- Directed by: Veronica Alice Mannix
- Produced by: Gillian Darling-Kovanic
- Production company: National Film Board of Canada
- Release date: 1999;
- Running time: 52 minutes
- Country: Canada

= Through a Blue Lens =

Through a Blue Lens is a Canadian documentary film produced by the National Film Board of Canada. The film follows interactions between police officers and drug addicts and documents the extreme poverty and suffering many addicts endure.

==Production==
Through a Blue Lens was produced by the National Film Board of Canada and directed by Veronica Alice Mannix. It was shot in Vancouver's Downtown Eastside. The film is 52 minutes in length and incorporates 22 minutes of footage shot by a group of Vancouver Police Officers called The Odd Squad Productions Society.

==Description==
This award-winning documentary film, shot in Vancouver, British Columbia, Canada’s notorious Downtown Eastside, caught the eyes of audiences, film makers and critics worldwide for its unusual and sensitive depiction of life on the street.

Through A Blue Lens documents a year of life and death on the street and behind tenement walls. A striking aspect of the film is not only the horror of drug abuse but the story of how the interaction between the police and the people who are living with complex substance abuse and mental health diagnoses, with the camera as a catalyst, actually changed the people involved. The cops became more sympathetic to the people on the street and their complex barriers to care, in having friendship extended to them by the police and film makers, developed self-esteem and, in some cases, actually were able to move towards recovery.

This documentary was made during the height of the then unpublished scandal of the missing women in downtown Vancouver. At least one of the women who appears on camera named April Reoch was later identified was thought to be one of the victims. She died on Christmas Day of 2000. It was later discovered that she was murdered by Ian Mathieson Rowe, and not by Robert Pickton.

==Awards==
- Japan Prize (2000) (Tokyo) Category: Adult Education winner
- Chris Award (2000) (Columbus, Ohio) Category: Social Issues
- Reel 2 Real International Film Festival (2000) (Vancouver): Award for Most Inspirational Short film or Video - given by the Youth Jury

==Origin==
While the Mannix team was filming their previous documentary, Down Here, they met two officers who had something to say about the gentrification of the Downtown Eastside. The officers had been using still cameras to document many of the circumstances people suffered and took these images to local schools to educate youth.
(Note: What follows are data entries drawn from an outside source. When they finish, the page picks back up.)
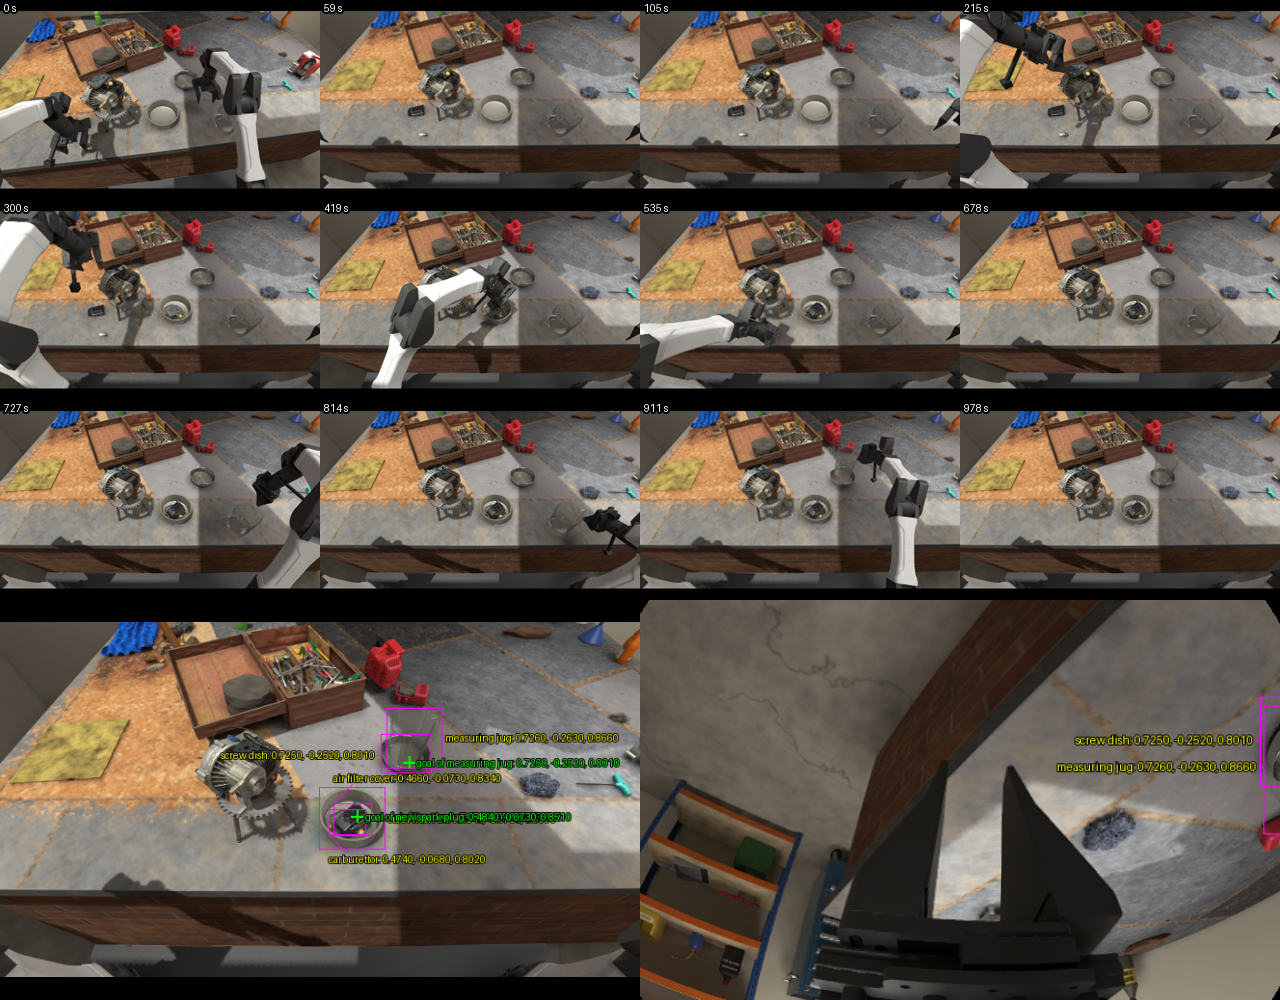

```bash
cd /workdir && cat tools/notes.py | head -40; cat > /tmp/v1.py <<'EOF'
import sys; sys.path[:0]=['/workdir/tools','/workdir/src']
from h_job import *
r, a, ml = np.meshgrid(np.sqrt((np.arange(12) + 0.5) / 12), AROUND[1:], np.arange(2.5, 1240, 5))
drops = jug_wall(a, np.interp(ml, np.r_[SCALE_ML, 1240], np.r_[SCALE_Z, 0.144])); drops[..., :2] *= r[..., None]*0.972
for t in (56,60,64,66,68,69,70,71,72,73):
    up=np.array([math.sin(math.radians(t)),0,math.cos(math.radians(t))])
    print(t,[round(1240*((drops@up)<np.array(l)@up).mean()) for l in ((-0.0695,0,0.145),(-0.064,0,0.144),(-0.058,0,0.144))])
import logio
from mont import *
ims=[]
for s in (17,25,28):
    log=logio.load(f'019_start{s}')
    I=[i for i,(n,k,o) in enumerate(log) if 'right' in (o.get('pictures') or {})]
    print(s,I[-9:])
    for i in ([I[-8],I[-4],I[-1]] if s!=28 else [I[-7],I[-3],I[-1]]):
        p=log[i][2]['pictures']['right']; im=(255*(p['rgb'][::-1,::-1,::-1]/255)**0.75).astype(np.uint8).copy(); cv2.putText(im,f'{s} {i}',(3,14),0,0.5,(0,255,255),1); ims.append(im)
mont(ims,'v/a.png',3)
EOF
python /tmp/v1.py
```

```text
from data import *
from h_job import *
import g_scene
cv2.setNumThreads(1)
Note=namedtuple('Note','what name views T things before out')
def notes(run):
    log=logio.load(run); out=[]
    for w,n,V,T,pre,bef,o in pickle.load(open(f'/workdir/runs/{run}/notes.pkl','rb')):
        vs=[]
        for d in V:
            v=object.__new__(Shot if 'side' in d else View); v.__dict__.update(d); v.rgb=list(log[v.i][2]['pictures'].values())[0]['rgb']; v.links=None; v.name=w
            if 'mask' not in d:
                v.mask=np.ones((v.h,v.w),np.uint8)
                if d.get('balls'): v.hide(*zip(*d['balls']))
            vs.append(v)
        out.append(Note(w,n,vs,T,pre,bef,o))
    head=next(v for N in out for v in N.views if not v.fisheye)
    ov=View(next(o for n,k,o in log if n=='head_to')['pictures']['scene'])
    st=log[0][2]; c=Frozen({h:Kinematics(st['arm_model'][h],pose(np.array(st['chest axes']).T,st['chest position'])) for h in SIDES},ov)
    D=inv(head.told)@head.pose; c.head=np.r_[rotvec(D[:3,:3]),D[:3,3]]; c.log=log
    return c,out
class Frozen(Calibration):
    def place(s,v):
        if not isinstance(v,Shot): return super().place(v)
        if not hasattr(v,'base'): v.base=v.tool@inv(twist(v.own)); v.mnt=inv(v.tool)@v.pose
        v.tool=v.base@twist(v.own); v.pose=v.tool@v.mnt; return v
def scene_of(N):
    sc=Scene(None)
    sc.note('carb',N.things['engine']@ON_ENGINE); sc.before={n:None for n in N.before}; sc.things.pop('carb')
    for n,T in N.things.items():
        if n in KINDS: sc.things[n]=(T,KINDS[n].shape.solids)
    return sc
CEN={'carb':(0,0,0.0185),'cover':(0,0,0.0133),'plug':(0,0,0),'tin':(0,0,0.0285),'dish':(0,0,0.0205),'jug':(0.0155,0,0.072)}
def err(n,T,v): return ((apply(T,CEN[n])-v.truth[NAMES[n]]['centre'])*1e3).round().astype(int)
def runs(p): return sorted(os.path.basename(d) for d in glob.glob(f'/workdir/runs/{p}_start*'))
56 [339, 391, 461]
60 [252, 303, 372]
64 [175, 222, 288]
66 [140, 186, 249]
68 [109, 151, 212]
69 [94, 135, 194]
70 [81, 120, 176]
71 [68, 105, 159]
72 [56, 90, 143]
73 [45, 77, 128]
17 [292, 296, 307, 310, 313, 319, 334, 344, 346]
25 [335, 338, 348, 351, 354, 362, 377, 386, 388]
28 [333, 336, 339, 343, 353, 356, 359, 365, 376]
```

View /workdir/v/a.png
The Mannix’s were asked by the officers to teach them to use a video camera, so they started by teaching camera handling, camera ethics and power relationships. Following videotaping, the officers would leave the video tapes with Veronica Mannix for screening and comments. Her comments would include direction on follow-up with specific participants. It was during this time that Veronica's vision formed of the relationship of these two unlikely groups of people coming together to try to make a difference. She pitched the story and the National Film Board supported her vision. Veronica used 22 minutes of the officers' 100 hours of videotape; the remainder of the footage was shot by Daniel Mannix as directed by Veronica. Through a Blue Lens started out with seven police officers and nineteen drug users. The final participants included four officers and six drug users.

==Additional credits==
The NFB producer is Gillian Darling Kovanic with Daniel C. Mannix as director of photography. The editor is Shelly Hamer. Running time is 52 minutes.

==Follow-Up==
An official follow-up titled Tears For April: Beyond The Blue Lens (2007), re-introduces the late April Reoch and focuses directly on her struggles with addiction until the discovery of her body on Christmas Day, 2000. Reoch's son Daniel, is also featured in this documentary. The other five users from the previous documentary have made appearances with updated details. Randy Miller, a former user, has successfully stayed sober since 2000 (Miller later had a series of strokes and still lives in New Westminster with his common-law wife Deb). Co-director Al Arsenault, a retired police officer experienced in martial arts, chronicles his experiences with April before her death.

Tears For April: Beyond The Blue Lens was independently produced by The Odd Squad Productions Society. It is co-directed by Al Arsenault and Ken Jubenvill, with writing by Steve Berry.

==Related Films==
- Flipping the World - Drugs Through a Blue Lens (2000) (30 min)
  - Directed by Moira Simpson
  - Produced for the NFB by Gillian Darling Kovanic & George Johnson
- Through a Clear Lens (2001, Headlines Theatre) - Inspired by The Odd Squads work.